Custard pies, like pumpkin or buttermilk chess, involve a creamy mixture baked into a pie shell. This Streusel-Topped Pumpkin Pie is the bomb.
An ice cream pie involves softened ice cream and/or sorbet piled into a baked pie shell.
And lastly, a pudding pie is a pudding, like vanilla or chocolate pudding, cooked in a pan on the stove and spooned into a prebaked pie shell. It’s usually topped with whipped cream.
Today we’re talking about my homemade version of Chocolate Cream Pie. It’s one of my people’s favorites!
What is Chocolate Cream Pie?
Chocolate Cream Pie is one of those pudding pies I mentioned. It can be made with a standard pie crust, a Graham Cracker Crust, or a crumb crust made with chocolate cookies. This is prebaked as the assembled pie does not go in the oven.
Instead, a cooked, rich and chocolatey filling like pudding is poured into the cooled crust and topped with whipped cream.
Chocolate Cream Pie is best served cold as a dessert alongside tea, coffee, or espresso.
You may be familiar with the refrigerated or frozen pie crust, Jell-O chocolate pudding, and Cool Whip version of Chocolate Cream Pie. And that’s fine. But this takes little more work than using those convenience items—and it tastes loads better!
Plus, it doesn’t have all those funky ingredients that you can’t pronounce. So, ready to make a pie?
Lucky for you, the ingredients are pretty minimal. You’ll need
- pie crust (butter, flour, salt) or a prepared crumb crust of graham crackers or chocolate cookies
- chocolate filling (sugar, cornstarch, cocoa powder, milk, salt, vanilla, and semisweet chocolate)
- whipped cream (whipping cream, sugar, vanilla)
Added together, you’re looking at a total of ten ingredients. Boom. Much fewer than would be listed on a commercial pie crust, boxed pudding, and can of whipped topping.
Some chocolate fillings call for eggs; this one does not, making it super versatile where food allergies and preferences are concerned.
Can you make this vegan or dairy-free then?
Yes! I have one child who prefers to eat vegan, so we have made this pie dairy-free. Simply make sure your crust has plant-based butter and that you use a plant-based milk in the filling.
There are three basic components to this pie: the crust, the filling, and the whipped cream top. You can make these in stages if you need to, prepping the crust well in advance of the filling.
- Prepare the pie crust. You’ll see a traditional pastry crust in the photos here, but remember you can make a crumb crust if you prefer. If using pastry, prepare the crust, blind bake it, and allow it to cool completely.

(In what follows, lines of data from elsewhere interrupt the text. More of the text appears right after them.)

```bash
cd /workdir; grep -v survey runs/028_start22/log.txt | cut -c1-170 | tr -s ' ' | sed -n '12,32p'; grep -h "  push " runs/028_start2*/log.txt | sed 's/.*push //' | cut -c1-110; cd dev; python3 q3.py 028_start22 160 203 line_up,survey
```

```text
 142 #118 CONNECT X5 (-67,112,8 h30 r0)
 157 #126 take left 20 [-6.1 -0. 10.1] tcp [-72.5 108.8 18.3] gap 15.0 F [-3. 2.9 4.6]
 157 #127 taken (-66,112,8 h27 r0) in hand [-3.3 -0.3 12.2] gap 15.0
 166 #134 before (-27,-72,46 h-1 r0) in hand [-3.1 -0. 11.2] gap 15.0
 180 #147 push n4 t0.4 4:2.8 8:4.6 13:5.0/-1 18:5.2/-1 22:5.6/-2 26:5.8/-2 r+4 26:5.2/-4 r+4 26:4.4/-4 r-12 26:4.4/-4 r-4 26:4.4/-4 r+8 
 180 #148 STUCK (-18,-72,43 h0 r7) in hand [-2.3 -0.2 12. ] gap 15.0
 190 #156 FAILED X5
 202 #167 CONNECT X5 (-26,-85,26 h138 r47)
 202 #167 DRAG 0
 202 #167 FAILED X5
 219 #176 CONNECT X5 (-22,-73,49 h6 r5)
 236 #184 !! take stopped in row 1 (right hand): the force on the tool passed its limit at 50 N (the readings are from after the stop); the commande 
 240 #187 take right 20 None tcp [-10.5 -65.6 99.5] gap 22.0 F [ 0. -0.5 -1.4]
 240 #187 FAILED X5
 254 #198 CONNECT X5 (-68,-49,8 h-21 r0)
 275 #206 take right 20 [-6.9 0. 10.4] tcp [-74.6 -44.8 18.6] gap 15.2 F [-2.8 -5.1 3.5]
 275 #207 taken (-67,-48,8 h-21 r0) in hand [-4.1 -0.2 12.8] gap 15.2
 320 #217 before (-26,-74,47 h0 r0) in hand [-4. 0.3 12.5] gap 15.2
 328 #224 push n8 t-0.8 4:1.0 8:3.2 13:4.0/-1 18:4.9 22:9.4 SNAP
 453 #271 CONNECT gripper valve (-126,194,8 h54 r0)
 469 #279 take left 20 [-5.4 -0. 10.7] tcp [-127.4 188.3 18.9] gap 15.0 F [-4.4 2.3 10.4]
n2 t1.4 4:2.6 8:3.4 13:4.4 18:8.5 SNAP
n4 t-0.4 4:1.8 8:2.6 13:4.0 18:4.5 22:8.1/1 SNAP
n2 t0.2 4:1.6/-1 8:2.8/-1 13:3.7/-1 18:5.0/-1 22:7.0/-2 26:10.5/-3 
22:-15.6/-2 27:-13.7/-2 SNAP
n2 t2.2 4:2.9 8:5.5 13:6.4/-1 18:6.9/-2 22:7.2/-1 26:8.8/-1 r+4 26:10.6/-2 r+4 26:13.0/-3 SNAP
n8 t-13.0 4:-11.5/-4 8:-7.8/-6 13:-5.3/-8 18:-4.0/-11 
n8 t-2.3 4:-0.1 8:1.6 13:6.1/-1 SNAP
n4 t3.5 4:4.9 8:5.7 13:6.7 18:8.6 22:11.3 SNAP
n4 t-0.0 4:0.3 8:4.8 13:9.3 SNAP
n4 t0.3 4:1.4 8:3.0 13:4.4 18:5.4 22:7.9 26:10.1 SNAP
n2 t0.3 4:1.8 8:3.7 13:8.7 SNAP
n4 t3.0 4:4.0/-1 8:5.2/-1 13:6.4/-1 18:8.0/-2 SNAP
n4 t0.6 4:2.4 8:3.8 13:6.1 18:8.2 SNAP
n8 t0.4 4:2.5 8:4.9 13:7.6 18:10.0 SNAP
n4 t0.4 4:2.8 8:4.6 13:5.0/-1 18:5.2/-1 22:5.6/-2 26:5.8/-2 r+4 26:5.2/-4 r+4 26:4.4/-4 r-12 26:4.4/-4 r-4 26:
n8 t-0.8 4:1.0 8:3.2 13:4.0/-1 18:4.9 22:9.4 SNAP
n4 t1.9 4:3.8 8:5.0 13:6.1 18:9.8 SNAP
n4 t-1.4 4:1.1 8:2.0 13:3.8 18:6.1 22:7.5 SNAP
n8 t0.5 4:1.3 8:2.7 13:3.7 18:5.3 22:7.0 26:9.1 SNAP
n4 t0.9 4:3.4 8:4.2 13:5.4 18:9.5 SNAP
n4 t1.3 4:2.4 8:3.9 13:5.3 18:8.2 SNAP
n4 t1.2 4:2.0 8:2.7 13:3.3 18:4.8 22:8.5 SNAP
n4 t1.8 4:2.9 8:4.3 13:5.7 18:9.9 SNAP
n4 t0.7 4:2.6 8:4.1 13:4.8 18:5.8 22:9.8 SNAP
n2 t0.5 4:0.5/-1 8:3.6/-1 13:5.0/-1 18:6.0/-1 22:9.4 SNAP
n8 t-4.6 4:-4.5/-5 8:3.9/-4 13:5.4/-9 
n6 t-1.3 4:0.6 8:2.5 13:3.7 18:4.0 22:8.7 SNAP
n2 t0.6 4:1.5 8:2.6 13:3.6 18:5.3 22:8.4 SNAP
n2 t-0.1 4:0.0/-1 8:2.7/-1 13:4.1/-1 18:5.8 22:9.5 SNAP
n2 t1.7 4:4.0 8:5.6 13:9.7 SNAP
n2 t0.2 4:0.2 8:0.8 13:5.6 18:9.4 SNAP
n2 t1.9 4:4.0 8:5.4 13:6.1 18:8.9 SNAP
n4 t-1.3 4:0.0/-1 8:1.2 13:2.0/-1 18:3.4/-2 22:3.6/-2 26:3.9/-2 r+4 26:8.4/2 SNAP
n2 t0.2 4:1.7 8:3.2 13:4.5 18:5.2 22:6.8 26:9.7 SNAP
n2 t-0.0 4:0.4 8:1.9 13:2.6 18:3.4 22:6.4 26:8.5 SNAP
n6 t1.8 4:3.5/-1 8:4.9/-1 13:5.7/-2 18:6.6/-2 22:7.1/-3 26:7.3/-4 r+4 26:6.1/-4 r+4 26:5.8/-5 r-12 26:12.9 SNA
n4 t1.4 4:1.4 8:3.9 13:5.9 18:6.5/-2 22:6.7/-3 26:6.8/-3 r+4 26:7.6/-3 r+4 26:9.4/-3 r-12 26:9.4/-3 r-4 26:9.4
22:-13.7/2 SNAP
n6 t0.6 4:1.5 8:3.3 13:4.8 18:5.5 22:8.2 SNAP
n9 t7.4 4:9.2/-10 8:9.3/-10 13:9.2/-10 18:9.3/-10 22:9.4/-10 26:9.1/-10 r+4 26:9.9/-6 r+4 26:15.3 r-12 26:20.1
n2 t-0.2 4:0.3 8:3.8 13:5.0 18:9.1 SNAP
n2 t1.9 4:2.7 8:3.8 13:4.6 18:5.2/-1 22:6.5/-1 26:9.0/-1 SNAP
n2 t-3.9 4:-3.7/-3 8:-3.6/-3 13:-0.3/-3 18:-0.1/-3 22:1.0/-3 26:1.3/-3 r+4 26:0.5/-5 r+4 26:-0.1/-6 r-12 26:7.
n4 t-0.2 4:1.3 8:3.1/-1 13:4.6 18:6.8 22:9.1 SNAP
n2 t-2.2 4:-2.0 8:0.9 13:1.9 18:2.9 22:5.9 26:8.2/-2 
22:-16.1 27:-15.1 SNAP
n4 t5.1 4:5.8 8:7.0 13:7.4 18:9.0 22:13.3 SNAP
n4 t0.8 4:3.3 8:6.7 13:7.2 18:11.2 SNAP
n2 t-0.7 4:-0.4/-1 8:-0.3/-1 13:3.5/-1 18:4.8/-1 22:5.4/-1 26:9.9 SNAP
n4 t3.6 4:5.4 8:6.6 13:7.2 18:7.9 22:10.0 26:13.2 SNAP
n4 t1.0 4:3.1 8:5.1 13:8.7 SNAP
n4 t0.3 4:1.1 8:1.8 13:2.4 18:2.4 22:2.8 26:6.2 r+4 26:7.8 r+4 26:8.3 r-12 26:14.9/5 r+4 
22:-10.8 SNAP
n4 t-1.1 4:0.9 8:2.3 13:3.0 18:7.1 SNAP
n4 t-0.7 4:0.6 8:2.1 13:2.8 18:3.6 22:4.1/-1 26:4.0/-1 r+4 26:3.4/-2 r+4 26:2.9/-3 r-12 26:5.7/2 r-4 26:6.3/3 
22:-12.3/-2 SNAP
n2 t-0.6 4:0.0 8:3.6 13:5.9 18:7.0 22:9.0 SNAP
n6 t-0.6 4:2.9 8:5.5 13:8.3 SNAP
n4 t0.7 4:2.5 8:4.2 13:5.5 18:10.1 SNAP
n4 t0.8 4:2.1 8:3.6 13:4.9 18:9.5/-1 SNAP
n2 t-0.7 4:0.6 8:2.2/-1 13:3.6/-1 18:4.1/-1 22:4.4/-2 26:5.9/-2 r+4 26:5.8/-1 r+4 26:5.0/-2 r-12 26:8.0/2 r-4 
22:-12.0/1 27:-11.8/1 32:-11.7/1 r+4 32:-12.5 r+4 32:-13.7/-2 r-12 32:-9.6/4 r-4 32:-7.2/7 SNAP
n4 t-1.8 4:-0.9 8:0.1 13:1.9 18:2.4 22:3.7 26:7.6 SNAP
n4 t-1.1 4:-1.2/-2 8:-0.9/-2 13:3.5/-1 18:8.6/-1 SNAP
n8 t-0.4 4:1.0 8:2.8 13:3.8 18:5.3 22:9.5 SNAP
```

- Next, cook up the filling in a saucepan. It takes less than ten minutes! Assemble the ingredients and whisk together the sugar, cocoa powder, cornstarch, and salt in a saucepan.
- Whisk in the milk, stirring to get all the dry bits from the corners of the pan.
- Whisking constantly, bring the mixture to a boil. Allow this to simmer before adding the chocolate chips and vanilla extract.
- Let the filling cool just a little and pour it into the cooled pie crust. If you let it cool too long, it will start to thicken before you get it in the pie crust and might get lumpy-bumpy.
- Cool it to room temp and then chill the whole thing for several hours. Top with whipped cream.
And voila! Your own Homemade Chocolate Cream Pie!
Knowing how much it costs you to prepare a recipe can help you decide if it’s the type of recipe to make regularly or one you might want to save for special occasions. Let’s crunch some numbers and see how this recipe pencils out.
- pie shell – $1.69
- sugar – $0.11
- cornstarch – $0.16
- cocoa powder – $0.16
- vanilla extract – $0.13
- salt – $0.02
- chocolate chips – $1.00
- milk – $0.42
- whipping cream – $1.37
- powdered sugar – $0.01
Made with non-sale prices at a midrange grocery store, this Chocolate Cream Pie costs $5.07 or 63 cents/serving!
How to save even more:
Here are some of the strategies you can use to make this recipe more economical:
- Stock up on ingredients when they are on sale. When you see a good price on butter, flour, sugar, and baking chocolates, buy a few extra packages to stash for later. You know you’ll use them.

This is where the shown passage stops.